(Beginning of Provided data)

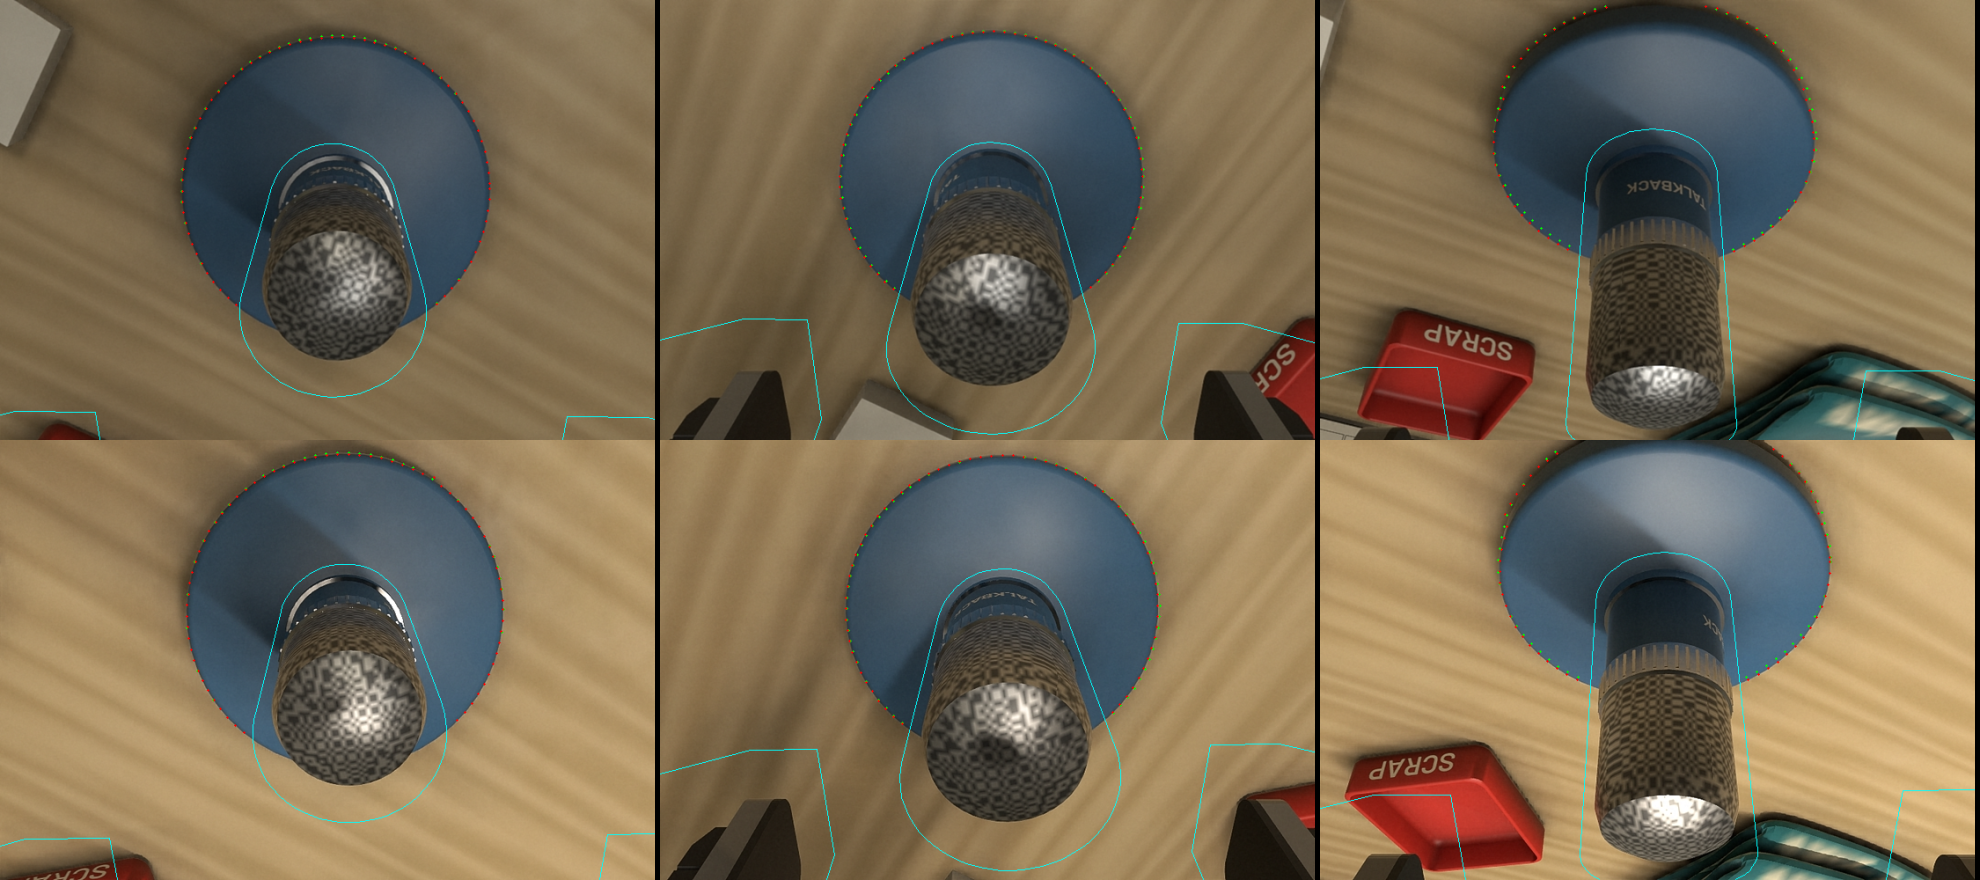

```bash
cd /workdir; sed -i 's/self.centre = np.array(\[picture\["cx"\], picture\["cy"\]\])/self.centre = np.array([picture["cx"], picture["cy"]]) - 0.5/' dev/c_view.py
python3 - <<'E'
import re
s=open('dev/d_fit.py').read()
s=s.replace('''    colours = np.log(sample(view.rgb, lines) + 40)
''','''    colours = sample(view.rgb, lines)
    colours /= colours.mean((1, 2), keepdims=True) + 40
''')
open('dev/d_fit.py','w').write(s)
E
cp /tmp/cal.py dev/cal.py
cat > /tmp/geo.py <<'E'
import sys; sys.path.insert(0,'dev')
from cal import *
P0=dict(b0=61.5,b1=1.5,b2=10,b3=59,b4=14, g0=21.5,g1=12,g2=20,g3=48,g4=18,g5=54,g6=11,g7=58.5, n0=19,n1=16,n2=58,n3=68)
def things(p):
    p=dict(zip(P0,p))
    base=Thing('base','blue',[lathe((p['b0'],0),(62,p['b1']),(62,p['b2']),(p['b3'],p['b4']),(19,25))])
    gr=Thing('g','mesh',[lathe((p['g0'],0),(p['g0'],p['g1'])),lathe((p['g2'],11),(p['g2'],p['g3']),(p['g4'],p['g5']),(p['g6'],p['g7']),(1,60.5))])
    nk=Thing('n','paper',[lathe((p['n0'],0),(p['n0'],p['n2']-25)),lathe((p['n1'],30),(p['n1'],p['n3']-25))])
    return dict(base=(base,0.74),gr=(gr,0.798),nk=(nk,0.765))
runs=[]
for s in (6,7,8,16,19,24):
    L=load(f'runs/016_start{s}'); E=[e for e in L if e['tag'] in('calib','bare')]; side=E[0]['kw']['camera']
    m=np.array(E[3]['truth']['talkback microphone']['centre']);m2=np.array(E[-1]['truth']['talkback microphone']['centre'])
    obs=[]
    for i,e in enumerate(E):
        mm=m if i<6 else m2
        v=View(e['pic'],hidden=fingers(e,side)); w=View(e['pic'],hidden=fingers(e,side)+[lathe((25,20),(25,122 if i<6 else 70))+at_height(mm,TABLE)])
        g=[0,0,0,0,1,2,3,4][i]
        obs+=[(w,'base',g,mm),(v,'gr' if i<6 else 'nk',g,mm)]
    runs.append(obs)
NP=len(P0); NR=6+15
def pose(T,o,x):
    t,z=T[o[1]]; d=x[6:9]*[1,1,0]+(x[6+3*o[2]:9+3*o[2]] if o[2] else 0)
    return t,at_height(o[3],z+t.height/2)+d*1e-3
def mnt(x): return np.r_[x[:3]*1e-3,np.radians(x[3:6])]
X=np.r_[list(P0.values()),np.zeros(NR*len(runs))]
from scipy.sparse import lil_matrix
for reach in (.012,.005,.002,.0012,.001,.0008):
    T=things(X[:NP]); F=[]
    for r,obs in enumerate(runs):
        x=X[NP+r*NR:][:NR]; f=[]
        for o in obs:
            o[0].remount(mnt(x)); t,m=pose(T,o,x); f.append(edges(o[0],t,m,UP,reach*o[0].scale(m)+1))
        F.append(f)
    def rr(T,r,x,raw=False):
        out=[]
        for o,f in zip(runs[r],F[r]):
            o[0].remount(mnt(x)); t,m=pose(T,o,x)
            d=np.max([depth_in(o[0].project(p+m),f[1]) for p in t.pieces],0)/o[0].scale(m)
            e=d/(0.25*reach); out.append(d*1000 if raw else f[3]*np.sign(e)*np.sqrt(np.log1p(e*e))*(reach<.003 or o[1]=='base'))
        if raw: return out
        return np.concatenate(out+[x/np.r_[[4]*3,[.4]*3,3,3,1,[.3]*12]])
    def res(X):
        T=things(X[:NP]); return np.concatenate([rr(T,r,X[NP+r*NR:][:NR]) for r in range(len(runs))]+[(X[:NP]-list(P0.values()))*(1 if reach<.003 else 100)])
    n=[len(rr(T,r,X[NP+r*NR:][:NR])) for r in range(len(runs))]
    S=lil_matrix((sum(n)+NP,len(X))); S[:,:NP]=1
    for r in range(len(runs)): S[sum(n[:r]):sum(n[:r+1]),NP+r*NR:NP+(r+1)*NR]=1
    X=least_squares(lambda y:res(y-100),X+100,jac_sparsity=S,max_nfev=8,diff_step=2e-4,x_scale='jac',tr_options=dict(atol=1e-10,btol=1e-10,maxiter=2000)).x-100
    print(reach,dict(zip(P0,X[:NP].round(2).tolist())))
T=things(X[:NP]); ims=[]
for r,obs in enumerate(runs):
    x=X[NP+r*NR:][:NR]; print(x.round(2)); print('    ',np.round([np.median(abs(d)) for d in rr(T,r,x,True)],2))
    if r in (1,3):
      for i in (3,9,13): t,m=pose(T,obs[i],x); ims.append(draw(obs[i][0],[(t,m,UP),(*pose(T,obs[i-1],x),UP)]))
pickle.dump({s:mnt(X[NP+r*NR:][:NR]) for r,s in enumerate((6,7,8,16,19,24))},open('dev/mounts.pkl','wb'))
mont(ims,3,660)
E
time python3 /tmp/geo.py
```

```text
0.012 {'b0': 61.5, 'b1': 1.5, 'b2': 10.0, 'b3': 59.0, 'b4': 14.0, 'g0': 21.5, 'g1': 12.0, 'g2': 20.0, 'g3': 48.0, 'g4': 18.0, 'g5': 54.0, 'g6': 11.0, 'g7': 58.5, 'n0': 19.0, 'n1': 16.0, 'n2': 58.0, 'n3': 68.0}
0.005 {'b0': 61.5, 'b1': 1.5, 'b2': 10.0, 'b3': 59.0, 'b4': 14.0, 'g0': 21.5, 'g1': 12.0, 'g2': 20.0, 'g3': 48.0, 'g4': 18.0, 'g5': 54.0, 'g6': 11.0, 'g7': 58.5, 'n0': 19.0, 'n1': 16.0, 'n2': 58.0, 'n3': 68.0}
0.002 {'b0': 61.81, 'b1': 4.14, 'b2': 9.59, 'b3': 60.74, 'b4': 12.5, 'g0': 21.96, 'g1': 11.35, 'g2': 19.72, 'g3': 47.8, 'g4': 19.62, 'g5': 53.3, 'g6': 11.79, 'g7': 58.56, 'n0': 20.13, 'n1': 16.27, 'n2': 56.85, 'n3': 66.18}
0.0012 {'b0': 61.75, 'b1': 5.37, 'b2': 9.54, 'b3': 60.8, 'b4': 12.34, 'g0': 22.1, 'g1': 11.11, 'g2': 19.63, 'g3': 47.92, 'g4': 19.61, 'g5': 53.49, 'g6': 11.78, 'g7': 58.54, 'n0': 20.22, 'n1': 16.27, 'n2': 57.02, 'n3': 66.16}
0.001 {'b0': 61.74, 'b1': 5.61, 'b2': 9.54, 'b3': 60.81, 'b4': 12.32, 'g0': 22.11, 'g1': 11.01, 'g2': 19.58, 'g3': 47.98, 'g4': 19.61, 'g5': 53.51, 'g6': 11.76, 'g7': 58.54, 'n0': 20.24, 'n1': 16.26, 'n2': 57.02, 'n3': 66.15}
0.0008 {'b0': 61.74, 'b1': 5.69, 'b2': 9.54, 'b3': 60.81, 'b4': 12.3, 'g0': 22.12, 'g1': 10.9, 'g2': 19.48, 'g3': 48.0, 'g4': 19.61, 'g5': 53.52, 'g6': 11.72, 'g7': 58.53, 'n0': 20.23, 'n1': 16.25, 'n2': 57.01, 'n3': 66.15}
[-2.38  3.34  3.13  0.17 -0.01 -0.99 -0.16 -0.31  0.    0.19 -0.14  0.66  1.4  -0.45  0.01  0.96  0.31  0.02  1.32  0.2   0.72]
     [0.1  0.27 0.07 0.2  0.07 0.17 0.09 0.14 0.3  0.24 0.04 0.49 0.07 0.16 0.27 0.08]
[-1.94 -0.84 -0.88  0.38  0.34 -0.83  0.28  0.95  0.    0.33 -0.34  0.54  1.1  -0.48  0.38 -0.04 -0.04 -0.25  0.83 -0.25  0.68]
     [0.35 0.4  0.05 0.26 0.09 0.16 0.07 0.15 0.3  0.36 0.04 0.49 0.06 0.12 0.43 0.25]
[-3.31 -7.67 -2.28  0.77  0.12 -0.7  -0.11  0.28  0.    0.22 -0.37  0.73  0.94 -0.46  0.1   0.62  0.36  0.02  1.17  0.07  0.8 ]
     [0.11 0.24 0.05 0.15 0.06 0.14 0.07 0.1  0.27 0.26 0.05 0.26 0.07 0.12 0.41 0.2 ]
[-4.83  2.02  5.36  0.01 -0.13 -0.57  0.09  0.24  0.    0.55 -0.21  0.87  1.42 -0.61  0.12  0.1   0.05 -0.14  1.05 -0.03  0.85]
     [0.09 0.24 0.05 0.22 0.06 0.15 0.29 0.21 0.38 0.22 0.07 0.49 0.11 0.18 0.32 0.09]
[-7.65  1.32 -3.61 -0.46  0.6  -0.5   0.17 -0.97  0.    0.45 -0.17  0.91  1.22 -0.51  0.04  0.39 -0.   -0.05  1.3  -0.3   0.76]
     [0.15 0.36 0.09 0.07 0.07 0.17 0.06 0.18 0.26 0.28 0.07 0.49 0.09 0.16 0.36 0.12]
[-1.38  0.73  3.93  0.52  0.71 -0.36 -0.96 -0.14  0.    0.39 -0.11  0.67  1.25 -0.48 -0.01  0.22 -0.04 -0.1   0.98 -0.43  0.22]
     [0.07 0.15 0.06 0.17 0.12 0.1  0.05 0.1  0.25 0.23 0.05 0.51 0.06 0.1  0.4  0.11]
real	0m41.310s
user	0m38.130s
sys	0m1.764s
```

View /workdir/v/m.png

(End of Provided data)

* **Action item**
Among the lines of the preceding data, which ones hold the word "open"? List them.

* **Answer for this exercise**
s=open('dev/d_fit.py').read()
open('dev/d_fit.py','w').write(s)
pickle.dump({s:mnt(X[NP+r*NR:][:NR]) for r,s in enumerate((6,7,8,16,19,24))},open('dev/mounts.pkl','wb'))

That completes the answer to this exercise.